L’édifice n°7

Nove mesto : de la maison municipale a la place venceslas

L’édifice n°7

Continuez à descendre la rue sur une dizaine de mètres puis passez de l’autre côté de la rue. Marquez un arrêt devant le N°7 où se trouve un immeuble Art nouveau.

Il s’agit d’un édifice construit en 1905 comme l’indique la date inscrite en chiffres d’or sur le tympan de la façade. Il est divisé en deux parties distinctes. La première correspond aux deux premiers niveaux, c’est la partie commerciale. La seconde partie commence juste au-dessus, elle est réservée aux appartements ou à des bureaux. Accordons-lui quelques instants et retrouvons ses caractéristiques arts nouveaux. Regardez bien cette seconde partie, laquelle correspond finalement à l’essentiel de la façade de l’immeuble. On le voit : elle est très simple dans son plan : ce sont trois étages couronnés par un auvent au-dessus duquel se déploie une large galerie, elle-même couronnée par un tympan semi-circulaire. On est loin de la maison Municipale. Mais ce qui est recherché ici, c’est moins l’éloquence et le décoratif que l’épure et le rationalisme.
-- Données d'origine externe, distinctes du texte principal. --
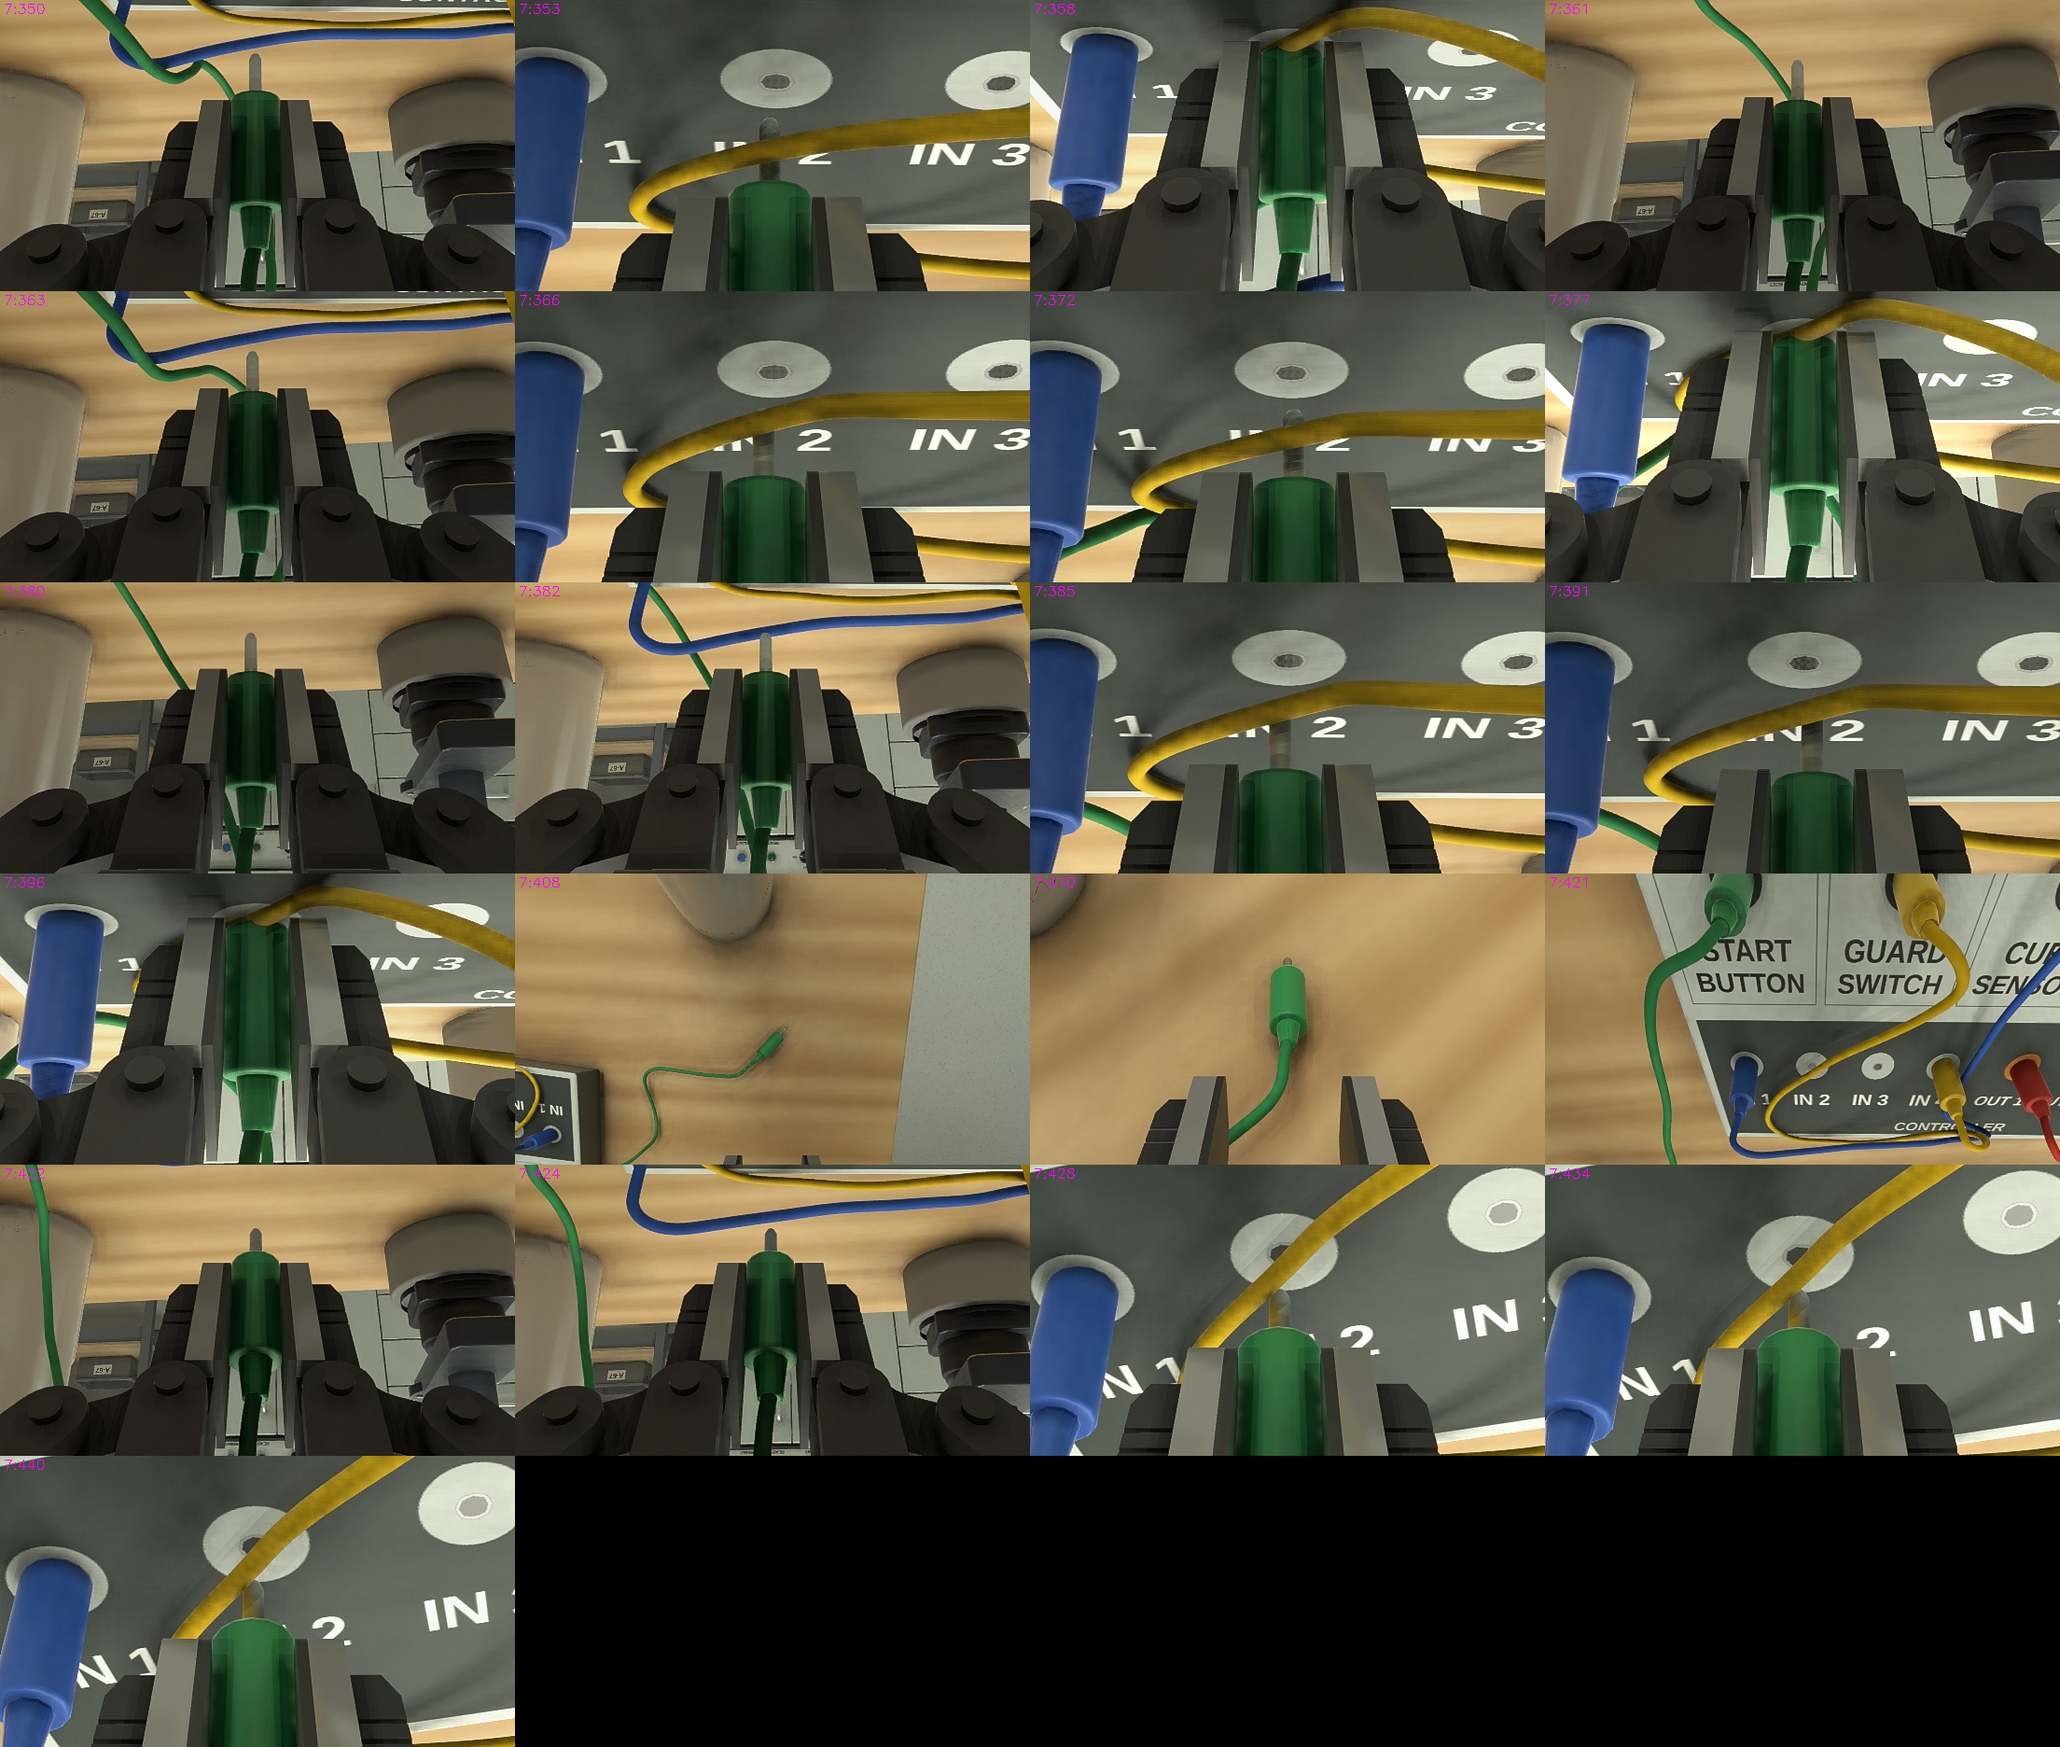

En cela, cette façade se rattache totalement à l’esprit de l’art nouveau autrichien, à la Sécession viennoise plus exactement, défendue par Otto Wagner et d’Alfred Loos. Selon ce dernier, dans une architecture, tout élément doit être justifié du point de vue architectonique, sinon qu’il disparaisse ! Alors certes, ici, on n’en est pas là, et la façade qui est devant vous n’a pas du tout renoncé à l’ornement. Il suffit de regarder la galerie et le tympan final.
Et même, la répartition des masses nous semble aussi être décorative. Regardez par exemple la force qui émane de cette façade à partir de la simple opposition entre la platitude du mur et le bow-window central qui semble comme surgir de l’intérieur de ce même mur. Si on prend la définition de Loos, et bien cette bow window est plutôt décorative qu’absolument nécessaire pour le soutien architectural. Donc, elle n’est pas très art nouveau. Et l’ornement ne voile rien des lignes pures tendance art nouveau, mais il est bien là, sous la forme de ferronneries pour les balcons, de dorures et de stucs sur la façade. Tiens : les stucs justement ! regardez-les, ils encadrent par exemple les fenêtres du deuxième étage de la façade. Ils représentent des formes imprécises, à première vue végétales, qui se contorsionnent en donnant l’impression d’être gonflées par le vent. Au passage, notons que ces décorations végétales sont fréquentes dans l’art nouveau Bruxellois (pensons à Horta en particulier). Etrange tout de même.
On dit donc qu’il y a, dans ce bâtiment, une ligne art nouveau sécession viennoise, un zeste d’influence bruxelloise, des décorations et ornements tirés d’on ne sait où, mais –ma foi- harmonieux à regarder. Mais regardons mieux ce décor végétal. On se rend alors compte qu’on y voit plus simplement des paons disposés deux à deux à chaque angle des fenêtres ! Un beau « désordre organisé » qui n’est pas sans rappeler le goût pour l’illusion du style baroque. Et la, c’est typique de Prague qui ne se conforme jamais à 10% à un style précis, ou alors qui se conforme à 100% à un style pragois.